In summary, we have developed a highly versatile, high yielding and easy to perform one-pot synthesis of highly substituted 2-aminoquinolines and heterocyclic derivatives. Key features include broadly available stating materials, convenient product separation and purification by precipitation and diverse product structures. Our procedure will be of general use due to the privileged structure character of the 2-aminoquinoline.

Experimental Section

General procedure for preparing 2-amino-6-chloro-N-cyclopropylquinoline-3-carboxamide (8{2,6})

Into a 20 ml vial added 2-amino-5-chlorobenzaldehyde (155 mg, 1 mmol), 2-cyano-N-cyclopropylacetamide (124 mg, 1 mmol), NaOH (17.2 mg, 0.2 mmol) and ethanol 2 ml. Heat it in the 70 °C oil bath with stirring 10 min. Cool it down to 0 °C. Filter the precipitate following washed with cold ethanol. The title product 230 mg (88%) was obtained as a yellow solid. HRMS ESL-TOF for C₁₃H₁₂CIN₃O (M⁺) found: m/z: 261.0663; Calc. Mass 261.0669; ¹H NMR (d₆-DMSO, 600 MHz): 8.77 (s, 1H), 8.27 (s, 1H), 7.75 (s, 1H), 7.54 (d, J = 8.4 Hz, 1H), 7.47 (d, J = 8.4 Hz, 1H), 7.12 (s, 2H), 2.85-2.87 (m, 1H), 0.71-0.73 (m, 2H), 0.59-0.61 (m, 2H) ppm; ¹³C NMR (d₆-DMSO, 150 MHz): 168.8, 156.8, 147.5, 137.1, 131.6, 127.4, 127.3, 126.0, 122.9, 116.6, 23.5, 19.0 ppm.

General Procedure of preparing 7-chloro-3-cyclopropylpyrimido[4,5-b]quinolin-4(3H)-one (21{2,6})

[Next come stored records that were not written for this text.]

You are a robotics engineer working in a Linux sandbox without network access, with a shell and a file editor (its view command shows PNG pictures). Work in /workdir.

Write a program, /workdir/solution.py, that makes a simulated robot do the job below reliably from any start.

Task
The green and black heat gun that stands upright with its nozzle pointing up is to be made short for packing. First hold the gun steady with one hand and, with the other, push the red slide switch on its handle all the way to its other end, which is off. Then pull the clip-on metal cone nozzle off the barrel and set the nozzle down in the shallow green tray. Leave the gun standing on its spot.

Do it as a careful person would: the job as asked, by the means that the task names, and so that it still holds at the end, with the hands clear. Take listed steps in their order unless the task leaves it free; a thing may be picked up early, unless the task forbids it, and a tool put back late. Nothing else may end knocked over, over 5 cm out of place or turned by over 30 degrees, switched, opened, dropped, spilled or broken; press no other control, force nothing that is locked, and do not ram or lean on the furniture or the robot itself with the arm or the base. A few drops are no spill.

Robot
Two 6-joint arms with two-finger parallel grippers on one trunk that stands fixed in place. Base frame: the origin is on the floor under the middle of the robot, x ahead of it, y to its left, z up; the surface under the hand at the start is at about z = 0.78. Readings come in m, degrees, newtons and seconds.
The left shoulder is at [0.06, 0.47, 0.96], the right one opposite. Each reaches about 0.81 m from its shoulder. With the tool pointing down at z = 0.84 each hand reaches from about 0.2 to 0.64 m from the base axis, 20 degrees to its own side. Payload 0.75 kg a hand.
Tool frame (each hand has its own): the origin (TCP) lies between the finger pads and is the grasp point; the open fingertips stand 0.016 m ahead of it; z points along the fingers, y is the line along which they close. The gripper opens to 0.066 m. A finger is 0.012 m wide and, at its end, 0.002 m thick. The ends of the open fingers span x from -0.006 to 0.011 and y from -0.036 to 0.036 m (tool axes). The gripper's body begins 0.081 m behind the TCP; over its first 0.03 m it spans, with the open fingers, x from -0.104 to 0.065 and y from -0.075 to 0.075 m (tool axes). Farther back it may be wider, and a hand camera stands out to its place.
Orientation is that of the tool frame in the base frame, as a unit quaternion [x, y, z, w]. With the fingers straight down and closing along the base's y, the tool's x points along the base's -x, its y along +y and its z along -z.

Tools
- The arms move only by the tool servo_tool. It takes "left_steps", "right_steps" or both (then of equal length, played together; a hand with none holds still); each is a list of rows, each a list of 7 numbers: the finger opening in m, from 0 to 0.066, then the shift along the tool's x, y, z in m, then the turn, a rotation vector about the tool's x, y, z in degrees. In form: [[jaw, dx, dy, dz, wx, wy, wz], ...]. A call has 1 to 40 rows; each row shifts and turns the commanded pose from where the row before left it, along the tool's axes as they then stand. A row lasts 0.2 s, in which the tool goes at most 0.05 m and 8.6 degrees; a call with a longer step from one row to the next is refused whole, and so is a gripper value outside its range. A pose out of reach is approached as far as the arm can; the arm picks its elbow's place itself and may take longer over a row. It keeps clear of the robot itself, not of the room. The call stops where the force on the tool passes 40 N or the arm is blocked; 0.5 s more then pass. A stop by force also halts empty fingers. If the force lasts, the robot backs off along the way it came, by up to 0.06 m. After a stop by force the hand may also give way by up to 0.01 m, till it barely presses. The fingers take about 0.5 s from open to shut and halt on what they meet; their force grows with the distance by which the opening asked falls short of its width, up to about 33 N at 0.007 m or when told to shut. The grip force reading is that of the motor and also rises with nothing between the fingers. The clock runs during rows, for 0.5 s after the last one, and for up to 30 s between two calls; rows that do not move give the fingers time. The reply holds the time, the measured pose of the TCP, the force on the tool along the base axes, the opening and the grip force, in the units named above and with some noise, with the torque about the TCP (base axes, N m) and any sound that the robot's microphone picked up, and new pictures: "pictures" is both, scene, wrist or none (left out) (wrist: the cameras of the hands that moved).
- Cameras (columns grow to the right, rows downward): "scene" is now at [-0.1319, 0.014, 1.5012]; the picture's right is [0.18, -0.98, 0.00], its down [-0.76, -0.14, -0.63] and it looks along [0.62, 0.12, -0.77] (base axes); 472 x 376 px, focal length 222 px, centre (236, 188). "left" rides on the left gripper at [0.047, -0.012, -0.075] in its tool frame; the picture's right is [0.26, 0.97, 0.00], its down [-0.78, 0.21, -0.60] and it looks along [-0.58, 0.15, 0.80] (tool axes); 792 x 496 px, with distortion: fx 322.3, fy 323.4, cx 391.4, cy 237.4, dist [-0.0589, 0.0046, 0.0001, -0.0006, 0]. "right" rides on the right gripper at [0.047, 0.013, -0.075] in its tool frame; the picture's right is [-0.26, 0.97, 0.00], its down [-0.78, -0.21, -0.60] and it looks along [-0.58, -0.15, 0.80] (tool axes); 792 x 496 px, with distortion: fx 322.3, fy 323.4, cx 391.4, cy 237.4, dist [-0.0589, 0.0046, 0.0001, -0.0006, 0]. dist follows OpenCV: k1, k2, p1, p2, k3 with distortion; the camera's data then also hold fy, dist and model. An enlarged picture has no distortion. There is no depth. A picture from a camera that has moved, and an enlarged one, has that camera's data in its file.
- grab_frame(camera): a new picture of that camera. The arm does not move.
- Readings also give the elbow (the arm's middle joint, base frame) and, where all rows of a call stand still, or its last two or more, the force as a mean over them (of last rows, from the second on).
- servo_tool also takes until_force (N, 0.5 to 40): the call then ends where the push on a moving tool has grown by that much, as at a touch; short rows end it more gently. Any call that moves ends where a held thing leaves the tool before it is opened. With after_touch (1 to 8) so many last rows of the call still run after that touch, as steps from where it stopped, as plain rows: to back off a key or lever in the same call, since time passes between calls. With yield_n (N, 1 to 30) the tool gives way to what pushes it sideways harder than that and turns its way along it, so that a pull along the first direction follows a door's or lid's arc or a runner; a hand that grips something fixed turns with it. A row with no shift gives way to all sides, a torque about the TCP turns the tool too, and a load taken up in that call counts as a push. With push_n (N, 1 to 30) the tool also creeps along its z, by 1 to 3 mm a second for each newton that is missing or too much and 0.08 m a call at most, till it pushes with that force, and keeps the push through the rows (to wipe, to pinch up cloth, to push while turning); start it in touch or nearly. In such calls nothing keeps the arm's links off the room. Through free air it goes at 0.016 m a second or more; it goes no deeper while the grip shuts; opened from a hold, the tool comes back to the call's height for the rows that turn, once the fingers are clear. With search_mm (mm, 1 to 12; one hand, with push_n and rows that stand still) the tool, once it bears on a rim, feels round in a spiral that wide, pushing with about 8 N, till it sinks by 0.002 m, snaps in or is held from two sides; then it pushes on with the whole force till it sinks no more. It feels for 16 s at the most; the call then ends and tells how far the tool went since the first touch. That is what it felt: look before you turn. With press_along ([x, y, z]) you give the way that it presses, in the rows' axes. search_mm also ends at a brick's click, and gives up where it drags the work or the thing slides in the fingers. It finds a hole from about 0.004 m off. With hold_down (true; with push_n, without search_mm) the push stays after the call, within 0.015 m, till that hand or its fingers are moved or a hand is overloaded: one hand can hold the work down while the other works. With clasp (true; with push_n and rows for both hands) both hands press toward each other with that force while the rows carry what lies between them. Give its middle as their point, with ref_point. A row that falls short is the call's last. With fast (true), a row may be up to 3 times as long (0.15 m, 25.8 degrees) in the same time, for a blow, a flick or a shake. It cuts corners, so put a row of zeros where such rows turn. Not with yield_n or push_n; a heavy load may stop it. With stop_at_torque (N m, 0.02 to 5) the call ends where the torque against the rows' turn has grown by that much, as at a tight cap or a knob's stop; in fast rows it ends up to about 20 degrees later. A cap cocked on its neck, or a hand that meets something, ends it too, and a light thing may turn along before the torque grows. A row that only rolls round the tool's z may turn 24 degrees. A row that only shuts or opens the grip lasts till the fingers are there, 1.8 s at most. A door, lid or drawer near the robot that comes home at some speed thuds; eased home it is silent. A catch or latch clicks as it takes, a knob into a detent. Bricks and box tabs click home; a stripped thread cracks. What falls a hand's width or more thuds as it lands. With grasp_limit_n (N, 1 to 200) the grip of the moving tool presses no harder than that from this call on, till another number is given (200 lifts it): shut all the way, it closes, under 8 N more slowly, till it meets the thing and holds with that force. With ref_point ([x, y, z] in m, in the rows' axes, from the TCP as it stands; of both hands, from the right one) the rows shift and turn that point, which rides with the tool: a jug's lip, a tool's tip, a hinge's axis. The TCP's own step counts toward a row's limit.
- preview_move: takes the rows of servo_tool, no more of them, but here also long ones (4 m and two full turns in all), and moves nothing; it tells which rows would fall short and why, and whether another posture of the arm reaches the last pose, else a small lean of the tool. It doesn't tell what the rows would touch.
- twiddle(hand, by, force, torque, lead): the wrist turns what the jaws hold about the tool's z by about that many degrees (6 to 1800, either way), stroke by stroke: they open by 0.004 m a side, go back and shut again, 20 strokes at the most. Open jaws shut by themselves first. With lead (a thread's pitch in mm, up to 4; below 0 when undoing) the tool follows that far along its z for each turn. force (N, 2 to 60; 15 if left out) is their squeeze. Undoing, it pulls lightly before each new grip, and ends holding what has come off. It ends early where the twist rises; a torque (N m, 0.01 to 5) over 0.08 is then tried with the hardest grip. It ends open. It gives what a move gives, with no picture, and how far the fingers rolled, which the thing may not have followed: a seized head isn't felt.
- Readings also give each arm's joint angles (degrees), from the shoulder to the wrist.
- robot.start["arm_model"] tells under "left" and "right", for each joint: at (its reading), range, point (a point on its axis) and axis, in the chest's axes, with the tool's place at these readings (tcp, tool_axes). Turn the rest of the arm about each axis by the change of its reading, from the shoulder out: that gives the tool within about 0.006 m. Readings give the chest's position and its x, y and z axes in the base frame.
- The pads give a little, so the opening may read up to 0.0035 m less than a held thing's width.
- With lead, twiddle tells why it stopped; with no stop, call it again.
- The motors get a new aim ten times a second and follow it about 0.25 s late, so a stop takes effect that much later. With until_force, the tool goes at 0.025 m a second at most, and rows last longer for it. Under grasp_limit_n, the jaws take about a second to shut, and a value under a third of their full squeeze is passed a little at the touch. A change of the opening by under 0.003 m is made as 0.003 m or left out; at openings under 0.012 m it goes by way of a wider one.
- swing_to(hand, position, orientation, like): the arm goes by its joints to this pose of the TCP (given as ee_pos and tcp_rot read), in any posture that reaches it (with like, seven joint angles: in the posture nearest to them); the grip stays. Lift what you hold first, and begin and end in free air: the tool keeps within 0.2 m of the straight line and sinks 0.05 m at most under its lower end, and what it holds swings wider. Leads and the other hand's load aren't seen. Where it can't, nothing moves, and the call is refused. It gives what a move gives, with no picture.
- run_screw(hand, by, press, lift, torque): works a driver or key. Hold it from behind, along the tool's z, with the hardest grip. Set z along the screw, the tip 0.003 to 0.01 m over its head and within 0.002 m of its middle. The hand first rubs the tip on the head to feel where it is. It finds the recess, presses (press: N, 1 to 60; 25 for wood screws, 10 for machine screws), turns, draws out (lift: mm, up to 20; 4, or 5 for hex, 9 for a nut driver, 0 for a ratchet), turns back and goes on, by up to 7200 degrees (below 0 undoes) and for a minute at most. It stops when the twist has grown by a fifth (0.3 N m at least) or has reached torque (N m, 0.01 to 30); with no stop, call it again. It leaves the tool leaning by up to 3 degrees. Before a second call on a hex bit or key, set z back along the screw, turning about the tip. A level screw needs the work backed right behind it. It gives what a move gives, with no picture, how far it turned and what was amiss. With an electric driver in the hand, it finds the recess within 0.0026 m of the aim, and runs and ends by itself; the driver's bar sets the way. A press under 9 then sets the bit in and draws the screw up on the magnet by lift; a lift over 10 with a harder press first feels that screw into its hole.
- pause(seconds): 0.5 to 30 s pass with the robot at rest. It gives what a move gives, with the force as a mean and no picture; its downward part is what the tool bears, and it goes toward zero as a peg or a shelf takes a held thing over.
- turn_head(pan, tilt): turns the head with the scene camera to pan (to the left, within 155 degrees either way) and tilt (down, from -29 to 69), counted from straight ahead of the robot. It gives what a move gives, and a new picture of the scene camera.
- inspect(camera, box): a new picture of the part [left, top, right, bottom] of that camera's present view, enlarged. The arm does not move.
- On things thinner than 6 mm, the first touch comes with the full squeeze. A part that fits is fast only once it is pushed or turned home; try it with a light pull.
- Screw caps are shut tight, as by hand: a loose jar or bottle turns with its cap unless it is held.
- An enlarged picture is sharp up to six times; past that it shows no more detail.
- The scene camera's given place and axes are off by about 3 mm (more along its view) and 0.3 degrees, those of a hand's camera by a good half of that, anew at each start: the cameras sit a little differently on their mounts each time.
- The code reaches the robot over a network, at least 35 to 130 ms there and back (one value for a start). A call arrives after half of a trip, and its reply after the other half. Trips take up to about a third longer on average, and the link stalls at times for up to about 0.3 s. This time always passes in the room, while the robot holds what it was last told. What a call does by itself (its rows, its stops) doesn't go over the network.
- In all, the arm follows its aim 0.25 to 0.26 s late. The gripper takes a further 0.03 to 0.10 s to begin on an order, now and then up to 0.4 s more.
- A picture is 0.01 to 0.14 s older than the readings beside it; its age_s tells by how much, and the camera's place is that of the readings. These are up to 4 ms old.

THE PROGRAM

Added 0.5 ml 1,1-dimethoxy-N,N-dimethylmethanamine (DMFDMA) into 2-amino-3-carboxamide (0.2 mmol) and the reaction was allowed to stir 10 min in 110°C. The reaction was cooled down to room temperature and 1 ml EtOH was added. Filter the precipitate and washed with another 1 ml EtOH. HRMS ESL-TOF for C₁₄H₁₀ClN₃O (M+) found: m/z: 270.0516; Calc. Mass: 271.0512; ¹H NMR (d₆-DMSO, 600 MHz): 9.24 (s, 1H), 8.48 (s, 1H), 8.26 (s, 1H), 8.07 (d, J = 9.0 Hz, 1H), 7.81 (d, J = 9.0 Hz, 1H), 2.51 (s, 1H), 1.13 (s, 2H), 1.00 (s, 2H) ppm; ¹³C NMR (d₆-DMSO, 150 MHz): 162.3, 155.8, 152.1, 149.4, 138.3, 133.7, 131.9, 130.9, 128.0, 127.3, 116.9, 29.5, 6.5 ppm.